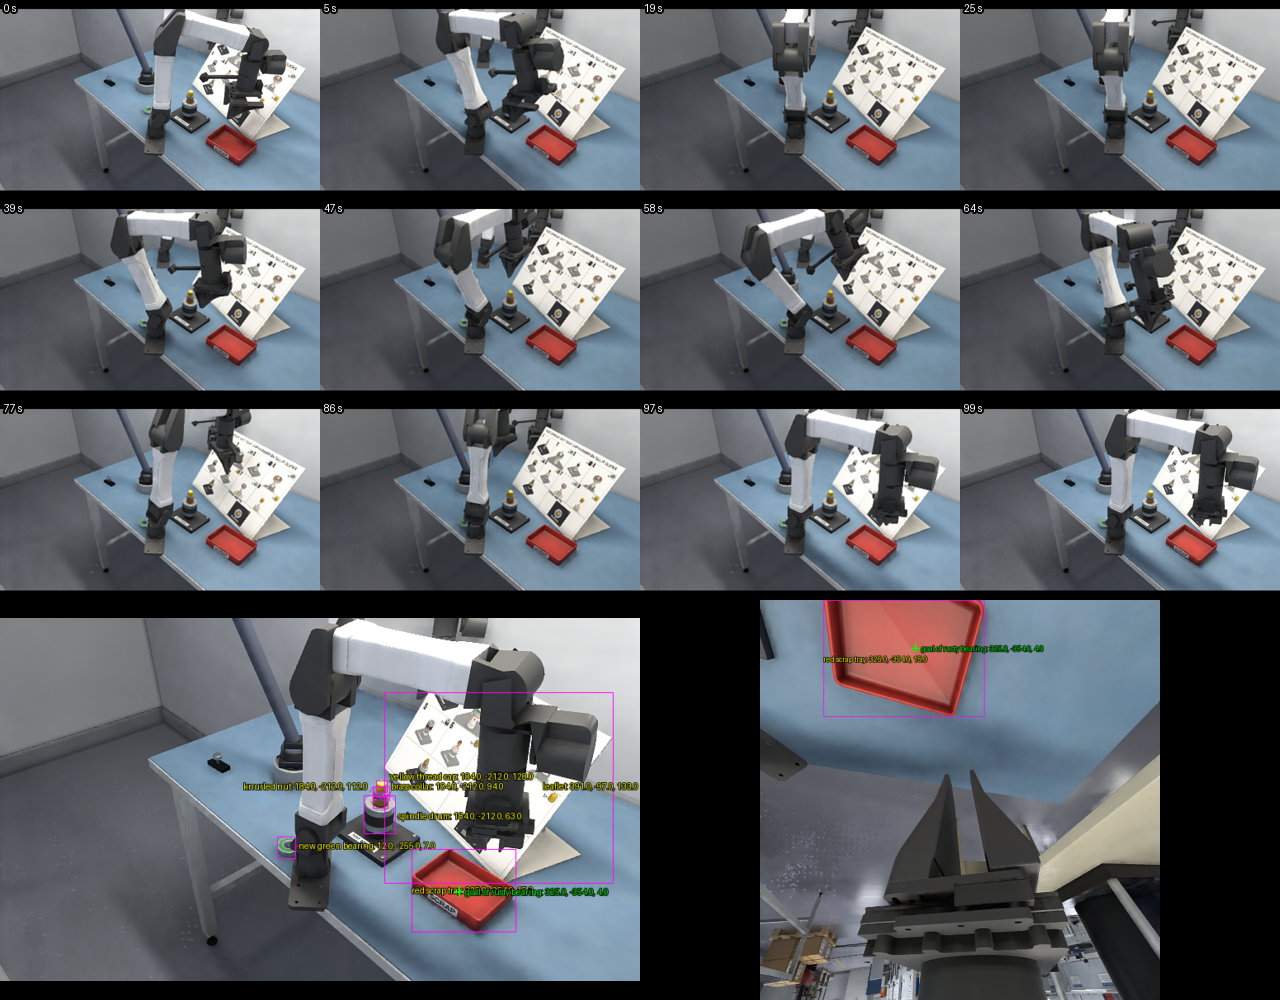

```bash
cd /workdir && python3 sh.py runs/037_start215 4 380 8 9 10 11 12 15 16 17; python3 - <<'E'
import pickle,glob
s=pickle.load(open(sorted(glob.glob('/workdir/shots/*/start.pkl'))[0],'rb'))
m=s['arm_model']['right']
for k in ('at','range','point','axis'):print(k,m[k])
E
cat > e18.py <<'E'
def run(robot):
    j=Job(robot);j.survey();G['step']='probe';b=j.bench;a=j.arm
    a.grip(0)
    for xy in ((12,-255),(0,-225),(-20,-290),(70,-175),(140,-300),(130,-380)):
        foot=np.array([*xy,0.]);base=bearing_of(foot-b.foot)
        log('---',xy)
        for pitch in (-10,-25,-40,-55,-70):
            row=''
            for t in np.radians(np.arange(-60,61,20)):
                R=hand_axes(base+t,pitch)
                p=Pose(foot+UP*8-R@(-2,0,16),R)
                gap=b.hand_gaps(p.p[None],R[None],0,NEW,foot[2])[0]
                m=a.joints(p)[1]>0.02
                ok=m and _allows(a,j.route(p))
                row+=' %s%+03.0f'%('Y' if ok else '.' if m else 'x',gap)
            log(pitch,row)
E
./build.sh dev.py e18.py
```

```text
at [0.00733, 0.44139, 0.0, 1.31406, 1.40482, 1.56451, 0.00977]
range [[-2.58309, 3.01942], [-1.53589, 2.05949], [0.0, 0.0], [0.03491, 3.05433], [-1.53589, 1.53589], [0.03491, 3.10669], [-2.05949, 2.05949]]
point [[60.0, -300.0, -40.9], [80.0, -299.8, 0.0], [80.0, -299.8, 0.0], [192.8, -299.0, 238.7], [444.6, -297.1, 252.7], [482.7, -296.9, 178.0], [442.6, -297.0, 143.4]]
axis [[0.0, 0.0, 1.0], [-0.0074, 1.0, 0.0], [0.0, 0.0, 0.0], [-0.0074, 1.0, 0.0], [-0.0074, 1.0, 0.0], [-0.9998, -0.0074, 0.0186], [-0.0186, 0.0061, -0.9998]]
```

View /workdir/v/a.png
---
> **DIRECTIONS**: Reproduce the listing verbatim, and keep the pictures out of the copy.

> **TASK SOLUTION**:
```bash
cd /workdir && python3 sh.py runs/037_start215 4 380 8 9 10 11 12 15 16 17; python3 - <<'E'
import pickle,glob
s=pickle.load(open(sorted(glob.glob('/workdir/shots/*/start.pkl'))[0],'rb'))
m=s['arm_model']['right']
for k in ('at','range','point','axis'):print(k,m[k])
E
cat > e18.py <<'E'
def run(robot):
    j=Job(robot);j.survey();G['step']='probe';b=j.bench;a=j.arm
    a.grip(0)
    for xy in ((12,-255),(0,-225),(-20,-290),(70,-175),(140,-300),(130,-380)):
        foot=np.array([*xy,0.]);base=bearing_of(foot-b.foot)
        log('---',xy)
        for pitch in (-10,-25,-40,-55,-70):
            row=''
            for t in np.radians(np.arange(-60,61,20)):
                R=hand_axes(base+t,pitch)
                p=Pose(foot+UP*8-R@(-2,0,16),R)
                gap=b.hand_gaps(p.p[None],R[None],0,NEW,foot[2])[0]
                m=a.joints(p)[1]>0.02
                ok=m and _allows(a,j.route(p))
                row+=' %s%+03.0f'%('Y' if ok else '.' if m else 'x',gap)
            log(pitch,row)
E
./build.sh dev.py e18.py
```

```text
at [0.00733, 0.44139, 0.0, 1.31406, 1.40482, 1.56451, 0.00977]
range [[-2.58309, 3.01942], [-1.53589, 2.05949], [0.0, 0.0], [0.03491, 3.05433], [-1.53589, 1.53589], [0.03491, 3.10669], [-2.05949, 2.05949]]
point [[60.0, -300.0, -40.9], [80.0, -299.8, 0.0], [80.0, -299.8, 0.0], [192.8, -299.0, 238.7], [444.6, -297.1, 252.7], [482.7, -296.9, 178.0], [442.6, -297.0, 143.4]]
axis [[0.0, 0.0, 1.0], [-0.0074, 1.0, 0.0], [0.0, 0.0, 0.0], [-0.0074, 1.0, 0.0], [-0.0074, 1.0, 0.0], [-0.9998, -0.0074, 0.0186], [-0.0186, 0.0061, -0.9998]]
```

View /workdir/v/a.png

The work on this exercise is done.